The ordinance, passed by the City Council on Tuesday on a 5-3 party-line vote, with Kevin Faulconer, Carl DeMaio and Lorie Zapf in opposition, has been working its way through the city’s legislative system for a year and was championed by Councilman David Alvarez after he became concerned with vacant properties in his district that were ignored by the banks that owned them.
He has positioned it as companion legislation to two other ordinances passed earlier this year; he’s called it “the third leg of the stool.”
The Abandoned Property Ordinance (APO) expanded the city’s definition of vacant properties to give code compliance more leeway in addressing public nuisances, and the Responsible Banking Ordinance (RBO) made banks seeking to handle city finances — though not those engaging in other activities, like bond issuance — provide the city with a biannual report of their investment activity in the city, especially in areas like small business loans in historically underserved neighborhoods.
A representative from Mayor Jerry Sanders’ office told the council that the mayor’s office opposed the ordinance.

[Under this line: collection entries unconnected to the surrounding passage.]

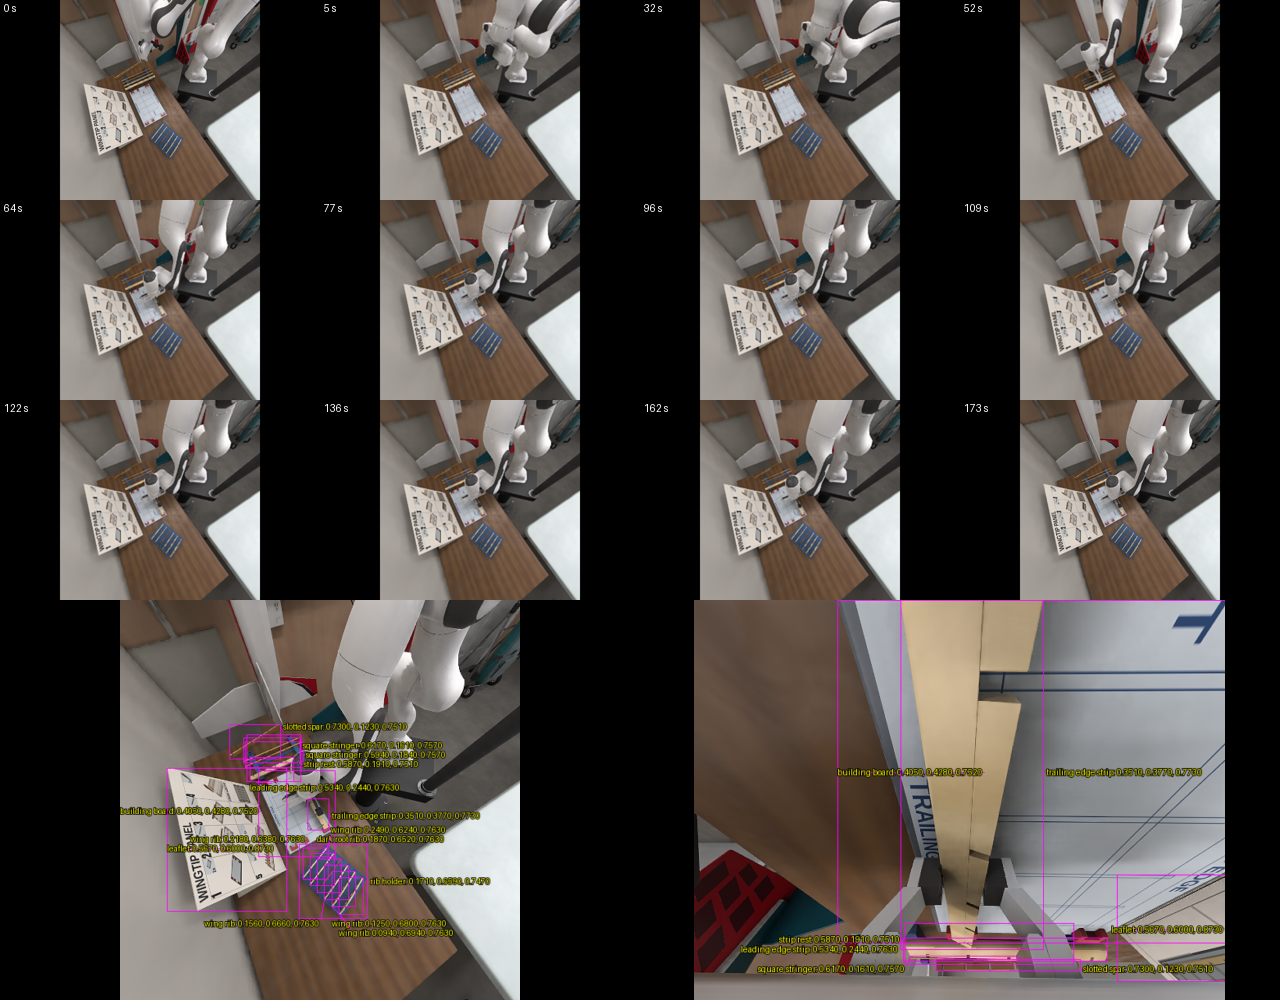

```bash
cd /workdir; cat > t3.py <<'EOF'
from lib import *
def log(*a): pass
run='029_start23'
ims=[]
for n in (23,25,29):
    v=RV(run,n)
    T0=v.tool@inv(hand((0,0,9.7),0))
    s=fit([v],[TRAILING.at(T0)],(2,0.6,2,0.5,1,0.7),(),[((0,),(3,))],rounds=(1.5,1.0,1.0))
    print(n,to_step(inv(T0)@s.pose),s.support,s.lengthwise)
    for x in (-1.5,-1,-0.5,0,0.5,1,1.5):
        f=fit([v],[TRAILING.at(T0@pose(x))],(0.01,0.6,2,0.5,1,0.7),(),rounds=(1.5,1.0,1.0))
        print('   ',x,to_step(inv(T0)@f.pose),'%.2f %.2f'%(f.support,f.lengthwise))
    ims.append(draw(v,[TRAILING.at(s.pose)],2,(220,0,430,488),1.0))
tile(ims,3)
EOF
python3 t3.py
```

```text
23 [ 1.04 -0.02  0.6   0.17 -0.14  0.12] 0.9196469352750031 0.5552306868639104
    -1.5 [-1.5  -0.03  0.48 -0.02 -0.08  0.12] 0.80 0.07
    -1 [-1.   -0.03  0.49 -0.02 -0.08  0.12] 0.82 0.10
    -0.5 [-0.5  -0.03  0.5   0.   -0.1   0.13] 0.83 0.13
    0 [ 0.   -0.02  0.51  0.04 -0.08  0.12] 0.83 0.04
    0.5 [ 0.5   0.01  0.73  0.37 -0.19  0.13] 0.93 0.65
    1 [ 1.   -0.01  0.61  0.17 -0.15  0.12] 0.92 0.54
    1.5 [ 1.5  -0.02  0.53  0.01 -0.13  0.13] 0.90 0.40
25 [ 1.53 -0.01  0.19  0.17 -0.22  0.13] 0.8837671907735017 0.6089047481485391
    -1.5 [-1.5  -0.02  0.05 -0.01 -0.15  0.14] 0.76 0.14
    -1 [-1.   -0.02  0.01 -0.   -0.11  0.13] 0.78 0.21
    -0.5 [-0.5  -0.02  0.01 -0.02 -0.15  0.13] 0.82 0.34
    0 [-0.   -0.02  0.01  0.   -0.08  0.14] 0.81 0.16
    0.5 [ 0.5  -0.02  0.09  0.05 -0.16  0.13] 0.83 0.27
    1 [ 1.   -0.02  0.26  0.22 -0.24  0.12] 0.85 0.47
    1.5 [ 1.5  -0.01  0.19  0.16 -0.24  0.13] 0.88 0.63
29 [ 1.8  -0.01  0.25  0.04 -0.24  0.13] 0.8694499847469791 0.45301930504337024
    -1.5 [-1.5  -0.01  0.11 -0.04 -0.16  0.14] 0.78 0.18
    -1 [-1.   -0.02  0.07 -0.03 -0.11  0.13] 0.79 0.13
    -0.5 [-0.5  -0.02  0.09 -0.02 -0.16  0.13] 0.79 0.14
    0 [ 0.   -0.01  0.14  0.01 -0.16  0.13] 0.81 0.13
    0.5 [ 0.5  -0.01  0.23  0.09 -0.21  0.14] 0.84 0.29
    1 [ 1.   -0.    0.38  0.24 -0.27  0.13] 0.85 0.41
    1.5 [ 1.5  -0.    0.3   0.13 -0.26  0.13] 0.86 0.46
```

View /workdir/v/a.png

“I understand the mayor’s office not really expressing support on this, but we did elect a new mayor last week, and there will be changes at City Hall,” said Alvarez, referring to Mayor-elect Bob Filner, the city’s first Democratic mayor in two decades.
Alvarez said it’s possible the city could see another wave of foreclosures in the near future, as the economic recovery remains tenuous.
“This is a way to protect us from the next wave,” he said.
The council’s Republican opposition to the ordinance argued the registry fee would be passed along to distressed borrowers who were often in the process of refinancing their mortgage, and that the city’s foreclosure problem was subsiding regardless.
Lorena Gonzalez, secretary-treasurer of the San Diego-Imperial Counties Labor Council, one of many neighborhood advocates speaking in favor of the measure, said the evidence in the 70-some other California cities that have imposed similar laws suggests the fines aren’t being passed along to borrowers.
DeMaio said the money spent to establish the registry would be better spent hiring two code compliance officers who would investigate and deal with the sorts of blight the foreclosure registry is trying to solve.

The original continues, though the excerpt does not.